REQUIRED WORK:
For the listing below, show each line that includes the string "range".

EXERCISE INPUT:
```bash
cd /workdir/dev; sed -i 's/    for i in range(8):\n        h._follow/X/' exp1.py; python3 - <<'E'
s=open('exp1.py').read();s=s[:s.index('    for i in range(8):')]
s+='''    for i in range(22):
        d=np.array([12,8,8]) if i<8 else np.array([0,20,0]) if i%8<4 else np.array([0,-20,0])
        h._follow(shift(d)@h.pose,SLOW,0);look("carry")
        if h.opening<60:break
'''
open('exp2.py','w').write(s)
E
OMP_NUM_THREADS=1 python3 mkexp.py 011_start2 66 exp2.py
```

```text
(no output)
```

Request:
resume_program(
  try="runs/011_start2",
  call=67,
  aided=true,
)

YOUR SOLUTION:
cd /workdir/dev; sed -i 's/    for i in range(8):\n        h._follow/X/' exp1.py; python3 - <<'E'
s=open('exp1.py').read();s=s[:s.index('    for i in range(8):')]
s+='''    for i in range(22):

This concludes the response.